Fime opens Melbourne lab to bolster SoftPOS security
Fime has opened a software security laboratory in Melbourne focused on PCI Mobile Payments on COTS (MPoC), a standard for software-based payment acceptance on consumer devices.
The lab expands Fime's payments testing and certification work as more merchants and service providers adopt SoftPOS products. These systems use NFC-enabled smartphones and tablets to accept contactless card payments instead of dedicated terminals.

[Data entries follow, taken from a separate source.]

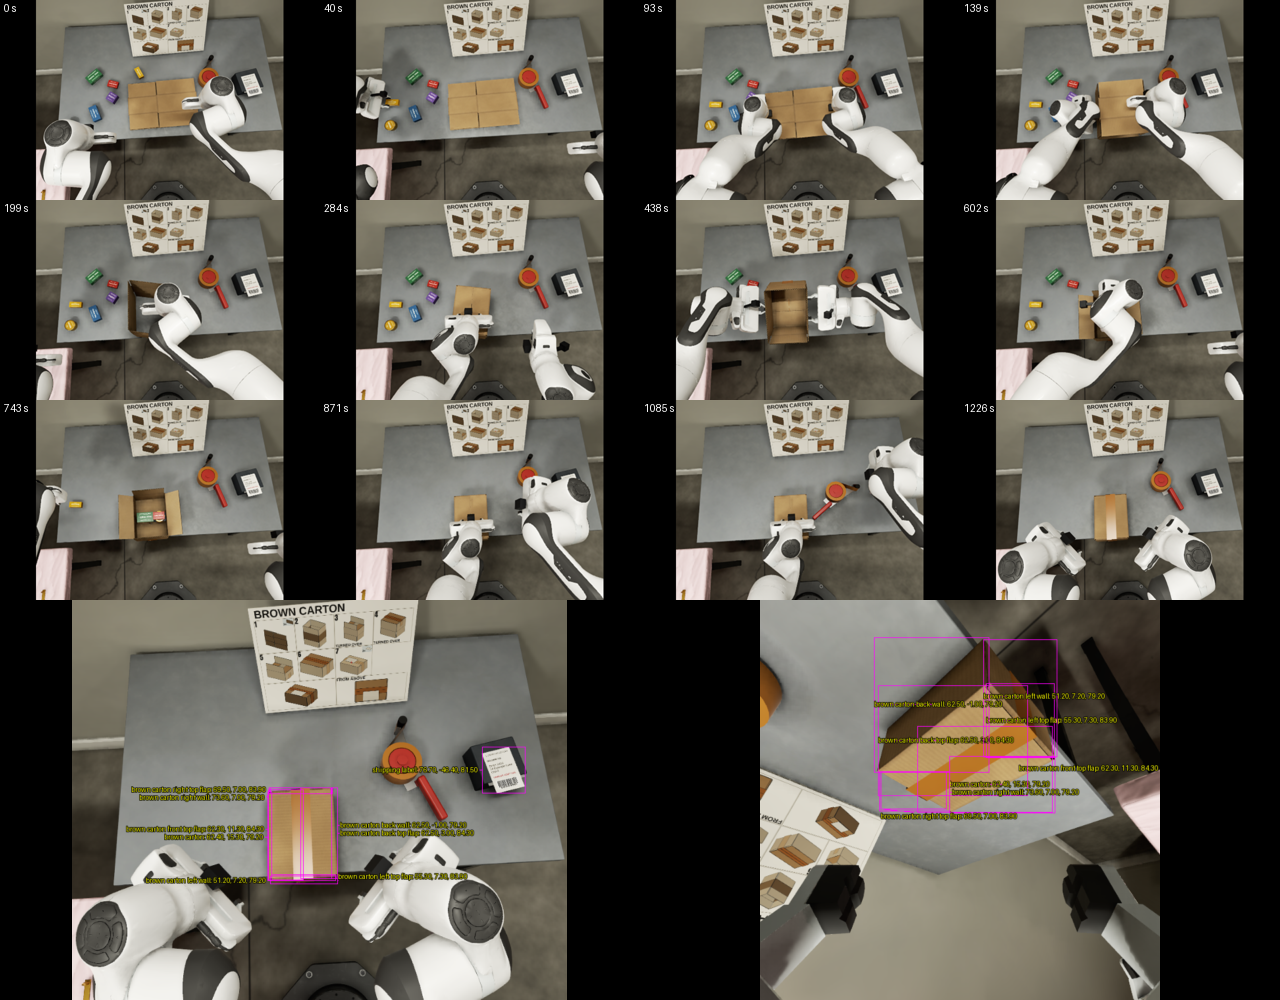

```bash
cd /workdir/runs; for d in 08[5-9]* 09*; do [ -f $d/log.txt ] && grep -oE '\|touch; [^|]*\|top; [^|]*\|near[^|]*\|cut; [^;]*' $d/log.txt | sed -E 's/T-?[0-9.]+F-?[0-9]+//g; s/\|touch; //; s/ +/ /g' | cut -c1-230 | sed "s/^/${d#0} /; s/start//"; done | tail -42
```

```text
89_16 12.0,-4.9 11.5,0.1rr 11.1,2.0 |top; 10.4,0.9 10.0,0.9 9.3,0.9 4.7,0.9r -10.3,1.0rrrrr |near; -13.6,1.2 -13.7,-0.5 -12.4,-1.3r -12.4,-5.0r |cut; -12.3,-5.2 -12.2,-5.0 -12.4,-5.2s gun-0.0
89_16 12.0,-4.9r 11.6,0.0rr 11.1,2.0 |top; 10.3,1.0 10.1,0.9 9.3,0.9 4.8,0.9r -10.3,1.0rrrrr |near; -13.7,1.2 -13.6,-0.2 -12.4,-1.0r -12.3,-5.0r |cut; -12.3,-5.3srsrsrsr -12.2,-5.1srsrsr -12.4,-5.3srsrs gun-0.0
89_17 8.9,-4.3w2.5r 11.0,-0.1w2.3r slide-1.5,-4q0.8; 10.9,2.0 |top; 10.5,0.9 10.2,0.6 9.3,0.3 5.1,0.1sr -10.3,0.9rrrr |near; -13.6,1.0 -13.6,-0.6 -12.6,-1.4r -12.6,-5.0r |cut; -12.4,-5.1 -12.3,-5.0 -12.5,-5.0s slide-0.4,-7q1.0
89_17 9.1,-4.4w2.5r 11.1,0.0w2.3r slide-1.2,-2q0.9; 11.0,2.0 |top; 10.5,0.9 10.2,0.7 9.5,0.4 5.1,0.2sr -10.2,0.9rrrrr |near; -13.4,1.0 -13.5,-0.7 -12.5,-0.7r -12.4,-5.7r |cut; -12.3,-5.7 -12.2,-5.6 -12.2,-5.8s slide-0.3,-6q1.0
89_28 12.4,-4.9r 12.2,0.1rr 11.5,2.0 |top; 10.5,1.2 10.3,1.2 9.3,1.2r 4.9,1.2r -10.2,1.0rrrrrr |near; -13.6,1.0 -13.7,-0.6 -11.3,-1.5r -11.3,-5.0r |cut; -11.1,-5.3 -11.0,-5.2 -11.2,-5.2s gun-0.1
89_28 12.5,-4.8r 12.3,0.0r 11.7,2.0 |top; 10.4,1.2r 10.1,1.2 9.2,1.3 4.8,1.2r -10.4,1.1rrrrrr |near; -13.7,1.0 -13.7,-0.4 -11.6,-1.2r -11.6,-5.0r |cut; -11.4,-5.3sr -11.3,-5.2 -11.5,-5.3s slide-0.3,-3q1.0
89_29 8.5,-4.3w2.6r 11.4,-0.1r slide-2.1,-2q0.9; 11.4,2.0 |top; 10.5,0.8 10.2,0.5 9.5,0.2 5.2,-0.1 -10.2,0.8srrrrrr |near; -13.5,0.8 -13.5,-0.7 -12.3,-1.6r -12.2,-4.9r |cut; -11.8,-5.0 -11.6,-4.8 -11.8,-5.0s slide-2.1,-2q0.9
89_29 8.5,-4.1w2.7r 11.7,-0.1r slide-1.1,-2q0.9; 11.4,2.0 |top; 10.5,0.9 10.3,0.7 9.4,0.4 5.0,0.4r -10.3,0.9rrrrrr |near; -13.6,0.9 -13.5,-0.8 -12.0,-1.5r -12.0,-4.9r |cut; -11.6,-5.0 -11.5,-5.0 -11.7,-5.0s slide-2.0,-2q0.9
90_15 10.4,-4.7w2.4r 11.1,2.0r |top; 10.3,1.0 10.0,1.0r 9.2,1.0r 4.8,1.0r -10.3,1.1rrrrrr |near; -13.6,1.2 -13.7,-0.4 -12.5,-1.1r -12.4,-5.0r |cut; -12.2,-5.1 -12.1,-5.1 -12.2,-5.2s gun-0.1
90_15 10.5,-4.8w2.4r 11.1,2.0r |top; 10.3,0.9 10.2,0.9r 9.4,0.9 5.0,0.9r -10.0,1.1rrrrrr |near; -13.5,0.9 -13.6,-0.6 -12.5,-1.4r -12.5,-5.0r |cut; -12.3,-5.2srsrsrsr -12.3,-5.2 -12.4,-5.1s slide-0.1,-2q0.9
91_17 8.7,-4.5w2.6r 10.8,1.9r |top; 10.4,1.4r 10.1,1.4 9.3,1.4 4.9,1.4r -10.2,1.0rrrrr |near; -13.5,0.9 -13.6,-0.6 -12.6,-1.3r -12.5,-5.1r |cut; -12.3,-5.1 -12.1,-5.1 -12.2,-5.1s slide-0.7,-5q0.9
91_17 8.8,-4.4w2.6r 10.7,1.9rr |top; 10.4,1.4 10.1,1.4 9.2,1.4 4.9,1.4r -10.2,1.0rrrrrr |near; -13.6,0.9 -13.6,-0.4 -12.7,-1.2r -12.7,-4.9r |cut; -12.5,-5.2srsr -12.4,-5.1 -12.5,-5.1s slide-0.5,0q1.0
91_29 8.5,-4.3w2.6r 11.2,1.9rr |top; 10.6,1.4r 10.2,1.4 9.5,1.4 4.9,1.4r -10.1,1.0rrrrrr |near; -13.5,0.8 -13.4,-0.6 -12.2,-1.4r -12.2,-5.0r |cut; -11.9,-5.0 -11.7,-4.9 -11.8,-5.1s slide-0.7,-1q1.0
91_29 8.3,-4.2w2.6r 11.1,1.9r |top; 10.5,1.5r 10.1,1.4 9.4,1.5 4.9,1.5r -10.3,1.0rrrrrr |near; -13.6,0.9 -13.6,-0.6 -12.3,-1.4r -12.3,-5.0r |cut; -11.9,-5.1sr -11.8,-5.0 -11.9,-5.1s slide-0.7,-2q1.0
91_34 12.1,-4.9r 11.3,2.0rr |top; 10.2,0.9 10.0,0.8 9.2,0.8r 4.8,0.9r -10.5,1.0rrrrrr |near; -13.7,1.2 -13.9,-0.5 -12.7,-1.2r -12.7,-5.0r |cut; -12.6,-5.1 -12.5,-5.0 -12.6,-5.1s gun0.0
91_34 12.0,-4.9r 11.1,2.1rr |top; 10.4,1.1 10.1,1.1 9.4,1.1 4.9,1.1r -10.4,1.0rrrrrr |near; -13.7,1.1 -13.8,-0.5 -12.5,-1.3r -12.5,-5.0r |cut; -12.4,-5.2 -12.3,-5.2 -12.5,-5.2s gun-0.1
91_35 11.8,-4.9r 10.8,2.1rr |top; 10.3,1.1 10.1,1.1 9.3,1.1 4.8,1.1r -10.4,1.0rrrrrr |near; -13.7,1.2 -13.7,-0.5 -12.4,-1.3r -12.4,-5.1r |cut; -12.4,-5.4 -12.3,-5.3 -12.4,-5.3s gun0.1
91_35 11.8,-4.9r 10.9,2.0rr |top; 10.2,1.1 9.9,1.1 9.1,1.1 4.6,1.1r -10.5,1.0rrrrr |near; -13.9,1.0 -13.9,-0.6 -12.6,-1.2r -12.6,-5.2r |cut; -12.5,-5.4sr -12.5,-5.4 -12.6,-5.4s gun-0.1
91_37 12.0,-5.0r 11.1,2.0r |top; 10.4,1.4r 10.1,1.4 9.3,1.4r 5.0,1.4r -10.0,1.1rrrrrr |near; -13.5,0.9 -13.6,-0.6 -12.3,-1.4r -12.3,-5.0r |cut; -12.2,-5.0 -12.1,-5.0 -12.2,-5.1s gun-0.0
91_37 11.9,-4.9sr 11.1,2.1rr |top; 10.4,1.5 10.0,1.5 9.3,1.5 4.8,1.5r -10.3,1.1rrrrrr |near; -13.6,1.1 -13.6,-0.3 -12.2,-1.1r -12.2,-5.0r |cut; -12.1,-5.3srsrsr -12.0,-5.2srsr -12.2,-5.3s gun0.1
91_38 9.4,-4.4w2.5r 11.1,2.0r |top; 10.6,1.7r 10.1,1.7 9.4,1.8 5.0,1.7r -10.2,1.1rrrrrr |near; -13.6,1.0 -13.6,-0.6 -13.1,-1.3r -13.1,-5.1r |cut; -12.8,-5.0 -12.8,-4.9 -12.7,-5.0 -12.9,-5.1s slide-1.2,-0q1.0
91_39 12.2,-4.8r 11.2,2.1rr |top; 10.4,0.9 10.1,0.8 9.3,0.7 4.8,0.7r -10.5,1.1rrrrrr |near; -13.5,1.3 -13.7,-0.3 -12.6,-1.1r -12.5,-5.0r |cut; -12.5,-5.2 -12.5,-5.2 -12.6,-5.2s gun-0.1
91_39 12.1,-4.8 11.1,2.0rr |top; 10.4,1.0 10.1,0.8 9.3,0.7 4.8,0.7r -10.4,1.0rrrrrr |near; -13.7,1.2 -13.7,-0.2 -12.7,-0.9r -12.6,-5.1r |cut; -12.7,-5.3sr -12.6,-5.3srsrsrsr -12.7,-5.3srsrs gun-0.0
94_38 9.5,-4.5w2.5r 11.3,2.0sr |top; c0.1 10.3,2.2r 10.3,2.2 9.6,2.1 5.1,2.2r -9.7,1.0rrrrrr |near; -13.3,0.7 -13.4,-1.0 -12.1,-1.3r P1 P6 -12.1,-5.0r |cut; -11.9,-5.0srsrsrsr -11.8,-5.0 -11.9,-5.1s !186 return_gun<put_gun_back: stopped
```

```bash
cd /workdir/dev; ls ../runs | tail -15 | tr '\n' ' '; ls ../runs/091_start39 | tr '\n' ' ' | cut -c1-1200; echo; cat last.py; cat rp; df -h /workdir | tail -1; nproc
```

Forecasts cited by Fime project SoftPOS will grow rapidly, with global transaction value projected to reach $540 billion by 2030, up from $23.9 billion in 2025. As payment acceptance shifts to general-purpose devices and mobile operating systems, software security faces greater scrutiny than it does on locked-down point-of-sale hardware.
What MPoC Covers
PCI MPoC is part of a broader set of payment security programmes designed to reduce fraud and data compromise. In the SoftPOS model, the payment acceptance software is a critical control point. MPoC certification typically assesses how an application protects sensitive data, responds to tampering, and interacts with other components such as back-end systems and payment kernels.
The Melbourne laboratory will provide MPoC software security testing and certification services, extending Fime's role beyond functional verification. Functional testing checks whether a payment product behaves as required by card schemes and specifications. Security evaluation assesses whether the software is resistant to attacks and meets relevant requirements.
Lifecycle Testing
Fime said the facility will support the full MPoC certification lifecycle, from pre-assessment and formal evaluation to ongoing activities, including annual checkpoints and revalidation. These steps often form part of continuing compliance, particularly when vendors release new versions, change device support, or update software components.
Fime also tied the expansion to its existing Level 2 and Level 3 services, common industry terms for terminal and kernel testing. They cover different aspects of contactless and EMV behaviour. With a dedicated software security lab, Fime can combine functional and security assessment in one place.
SoftPOS vendors often undergo multiple rounds of testing across disciplines and must manage integration among mobile applications, secure components, and payment processing services. Consolidating some of that work with a single provider can reduce administrative overhead, while still requiring compliance with the underlying standards and scheme rules.
Noël Catherine, SVP Services at Fime, positioned the laboratory as part of a broader shift in the company's service mix.
"Opening our Melbourne software security lab is a major step in Fime's evolution as a trusted testing partner. By adding a highly experienced and reputable local team grounded in decades of evolved security testing, Fime enhances its established L2 and L3 functional testing capabilities, enabling customers to benefit from full lifecycle support in a single, streamlined, end-to-end process," said Catherine.
Why Melbourne
Fime did not disclose the size of the Melbourne team or the investment behind the lab. The move places software security expertise in a market with widespread adoption of contactless payments, where banks, acquirers, fintechs, and payment service providers have promoted mobile-first offerings.
For global suppliers, an Australian lab can also support organisations operating across the Asia-Pacific. SoftPOS adoption varies by country and sector, with use cases ranging from small merchants and pop-up retailers to field services and transport settings where a mobile device can be more practical than a countertop terminal.
The broader trend is a shift from hardware-centric payment acceptance to software-first approaches, bringing different operational risks. General-purpose devices receive frequent operating system updates, run many applications, and operate in environments with weaker physical controls than a fixed retail lane.
These factors have increased the need for software assurance and repeatable security testing, particularly as payment acceptance moves to devices not designed solely for card transactions. Vendors also face pressure to keep pace with changes in mobile platforms while maintaining compliance.
Fime combines consulting with functional and security testing, and operates globally with a consulting division under the Consult Hyperion brand. The Melbourne facility adds a dedicated MPoC security-testing capability as payment acceptance continues to shift to NFC-enabled consumer hardware.